( https://pypi.python.org/pypi/octopus-http/0.6.4 ) Python, a general purpose programming language with an unparalleled level of expressiveness coupled with ridiculous productivity, and Octopus Deploy - easily the coolest way to deploy web applications. I won’t say which one is the steak and which one is the peanut butter. That hardly matters. These are two technologies that are not inherently designed to work together. Octopus Deploy specializes in deploying Microsoft .NET stacks. This isn’t to say (obviously) that it can’t do other stacks, but its initial raison d’etre was Microsoft deployment and we used it at Visual Storage Intelligence in that capacity. The results were superb. We went from deploying at most, monthly to sometimes deploying new features several times per day.
But with the upcoming April release of VSI 4, we changed our stack from purely Microsoft .NET to incorporate Python. This makes sense because at our core, we are a business intelligence service offering, and with all the buzz around BI, charting, big data, numpy, and pandas, with R and Python in the eye of the storm, well it seemed natural that we should give Python a whirl.
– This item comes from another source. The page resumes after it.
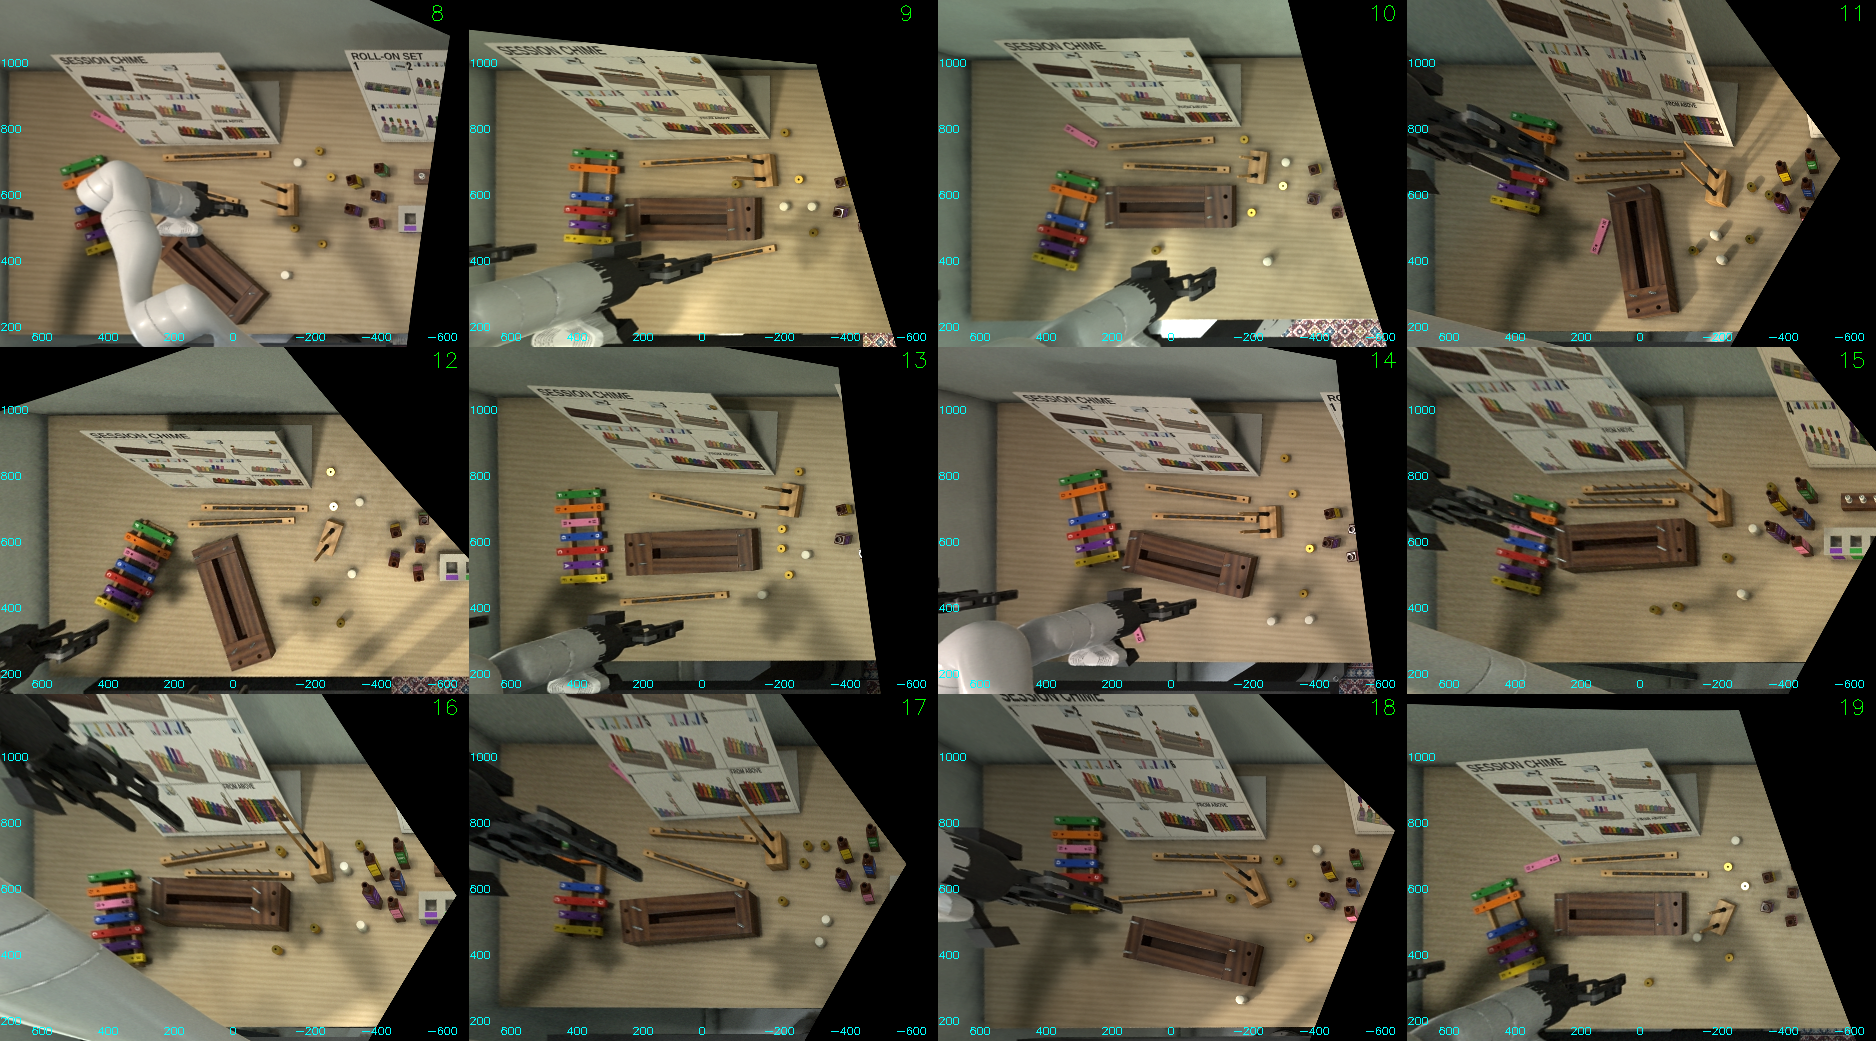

We reorganized our code, replaced some of our C# code with Python Tutoria PDF, and we changed our site from the aging Microsoft MVC 3 framework to use the Python / Flask microframework. We also took the opportunity update the way the app looks since we haven’t really updated the GUI’s appearance in the last several years.
The net result is that we reduced complexity by orders of magnitude moving several hundred thousand lines of C# into a very modest “thousand or so” lines of Python. Now we have fewer moving parts and a considerably faster turn-around time for new features and device support. To prove the point, we’ll be releasing support for NetApp cluster mode; a feature we were able to implement in a few days versus a few months which was typical before we reorganized. VSI 4 users will also see a whole suite of performance, enterprise reporting and business unit functionality that has never been available in our on-line service offering.
But how can we deploy with the same efficacy we did with the pure Microsoft stack? We didn’t change all of our stack, only part, and so I really wanted to keep Octopus Deploy as our continuous delivery server if at all possible. It turns out its super easy to use Octopus with Python.
We use Jet Brain’s Team City as our build server, though really you don’t need a “build” with Python given its interpreted nature. Nevertheless, TeamCity does check out our code and run the normal gamut of unit and Selenium UI tests. It does a great job of spotting dependency problems where developers (OK, I’ll own it - where I… ) forget to update the dependency file, requirements.txt, when I add third party modules to our stack.
If all that is green, we send it over to Octopus Deploy. This is done using NuGet packages, which are again, normally associated with .NET technology stacks. Normally you’d simply incorporate Octopack, a tool that is part of Octopus Deploy which utilizes Visual Studio’s project structure, and its incorporation into MS Build, to generate a NuGet package with no work on the developer’s part.
Since we don’t have a Visual Studio project file, and since by extension we don’t use MS Build, I didn’t consider Octopack a viable solution for package generation. Instead I used TeamCity’s built in NuGet Pack command. First I had to upload a copy of nuget.exe to TeamCity which it, in turn, distributes to its build agents. Next I set a build step that runs NuGet Pack. This requires a “nuspec” file, which is just a JSON formatted text file. I copied an example from NuGet.org and just replaced the basics with my project’s specifics, checked it into my subversion repo, and TeamCity can now generate my NuGet packages which it automatically publishes as artifacts to its internal NuGet feed server.
NuGet feed servers are basically like RSS or Atom servers. They syndicate content using an XML format. TeamCity has one built in, but if you want to use it, you have to turn it on in the administration options. Alternatively you can use Octopus Deploy Server’s NuGet feed. It doesn’t really matter which one you pick, but I found that since TeamCity automatically publishes its artifacts to its NuGet server, I was saving a step versus packing up my code and then explicitly sending it to Octopus’ nuget server.
Once Octopus has it, the process was not much different than it was for an ASP.NET app, but with Python apps we often rely on PyPy packages. This is the equivalent of publicly available NuGet or Chocolatey packages in the .NET world.
We use the pip tool to manage our packages, so I added a step after deployment to execute pip’s install command. This works against a simple text file conventionally called requirements.txt. Each time a developer adds a package dependency, for example support for SQL Server or perhaps a module for exporting to Excel, we update the requirements.txt file with a pip command called freeze. This generates the requirements.txt file which is then checked into our repo.
At the tail end of each deployment we configured Octopus Deploy’s tentacle to execute pip against this file. If the deployment target matches the existing requirements.txt file, pretty much nothing happens. If we’ve added something and it isn’t there, pip will download and install it.
And just like magic, we have a wonderful deployment dashboard that tells us exactly which version of our code is on each of our various environments.
Updating each environment is as easy as pushing a button. It is so easy to use we actually let make the boss do the deployments
So while Octopus and Python might sound like a bad sushi night, these two technologies blend beautifully with just a little coaxing.